Posted: September 10, 2014 in Uncategorized
Tags:

Today is one of those beautifully rainy days I could happily spend the entirety of inside my own head, working on my writing and finding places to submit completed pieces. It’s going to take some effort to get myself into teaching mode today.

Fresh Start

Posted: September 4, 2014 in Uncategorized
Tags: , , ,

The school year has just begun, one of my close friends is getting married in a week and a half, and against such backdrops I find myself thinking about beginnings.

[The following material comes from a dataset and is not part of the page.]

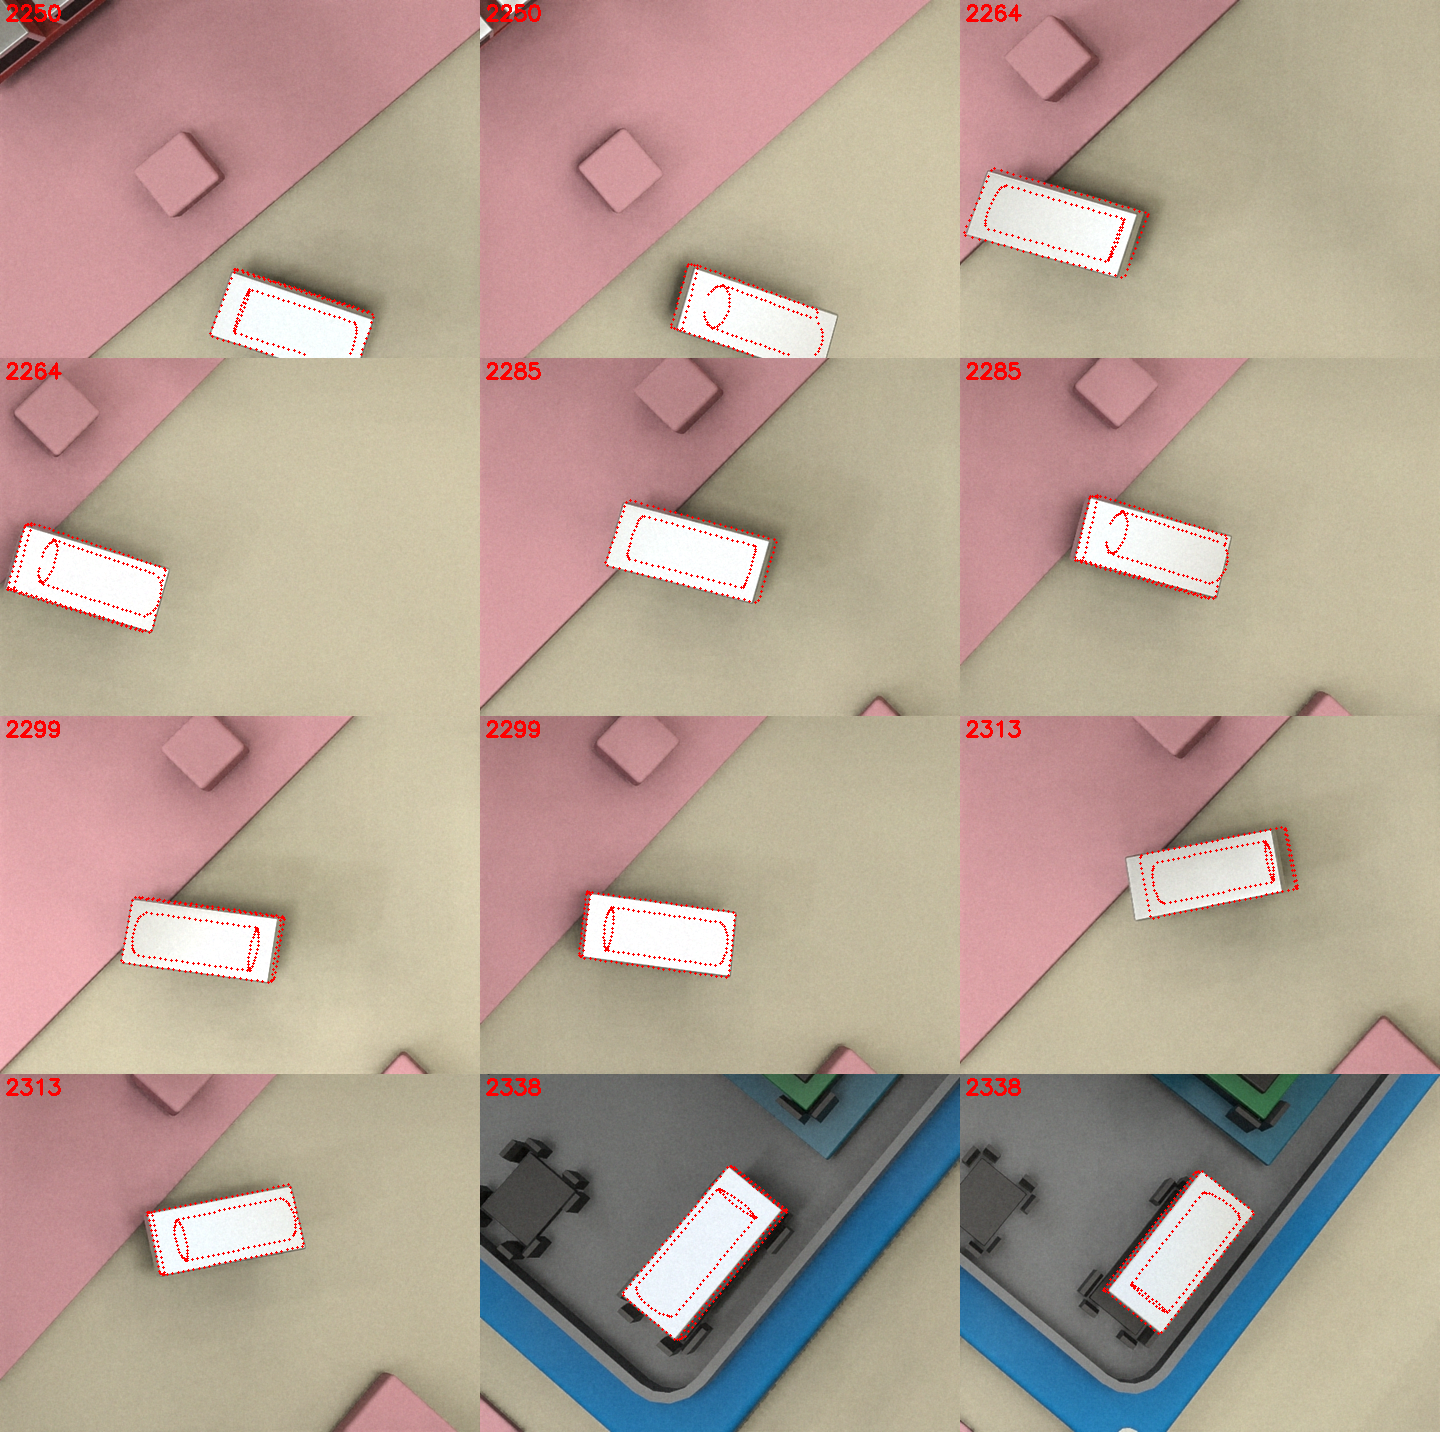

I did quite a bit of shopping this late-spring and summer, primarily for clothes and beauty products. I had a specific look in mind. 

ab4508bfe8f05600532b09dde24cd3bc

(The look: more Emmanuelle Alt, less E.T.)

et-drag

I went through my closet. I ditched things. I bought new things. I kept asking myself, why was I even doing this? I live a happy life of jeans and T-shirts outside of work (and, well, once in a while at work), and I never had an itch for a pair of black D’Orsay stilettos like I did this summer. But, here I was, determined to take my somewhat-too-eclectic wardrobe and turn it into something more streamlined, professional, appropriate for a powerful single woman (who previously hadn’t been single for quite some time and thus was also trying to decide what that even meant).

Since I stopped subscribing to a couple women’s magazines, I haven’t really felt the strong pull of the aspirational item — you know, the piece of clothing or furniture or kitchen item that fits an idea of yourself… but that you don’t necessarily use. This was a bit different than that; and sure, some (maybe a lot) of it was retail therapy, treating myself to pretty things I wanted because I’d been through something, but I was really focused on getting things I would use and use a lot. And it wasn’t just about getting pretty things. When I asked myself why, I kept thinking about a fresh start.

The association of the action (buy stuff) with the motivation (fresh start) seems a bit incongruous on the surface; after all, doesn’t a fresh start normally mean primarily purging things, starting back at scratch with a clean slate — not adding things? But, there’s the rub: I’m living in the same city, where memories lurk in many corners; I’ve helped out my ex occasionally when he’s needed it; I’ve been working on moving on, but I couldn’t simply detox from all of it. It wasn’t going anywhere, and neither was I, so I just had to deal. I think that’s where the new things came in. The place may not be different, but am different, and I can point to tangible evidence like more grown-up fashion choices to prove it. And even though I am still that down-to-earth, T-shirted, be-denimed tomboy I have always been, I also for the first time actually feel like the woman who’s been stepping to the front of the college classroom with red lipstick on.

So, it’s not about square one so much as starting to operate on another plane. I was a runner before the breakup, but I’m gonna be a half-marathoner in a little under a month now. I was a grad student before, but now I’m an instructor without the “/student” part. It isn’t so much about exhuming the past as it is about asserting my identity as I continue traveling.

The effort of restyling myself, though, emphasized what I’ve known all along: there’s really no such thing as a fresh start. And it’s right that it should be that way, anyhow. After all, it’s because of J. that I notice the beauty of birds, just like it’s because of M. that I’ve seen New England and because of E. that I have a music library with lots of Billy Joel. Fact is, the people to whom we say “I love you” leave indelible marks. We don’t just “change out of them” the way we change our clothes. Some might be reminders of injuries, like any scars, but some of those marks are more like beautiful tattoos that we’ve carefully chosen to carry with us through life… no matter what costume changes we make.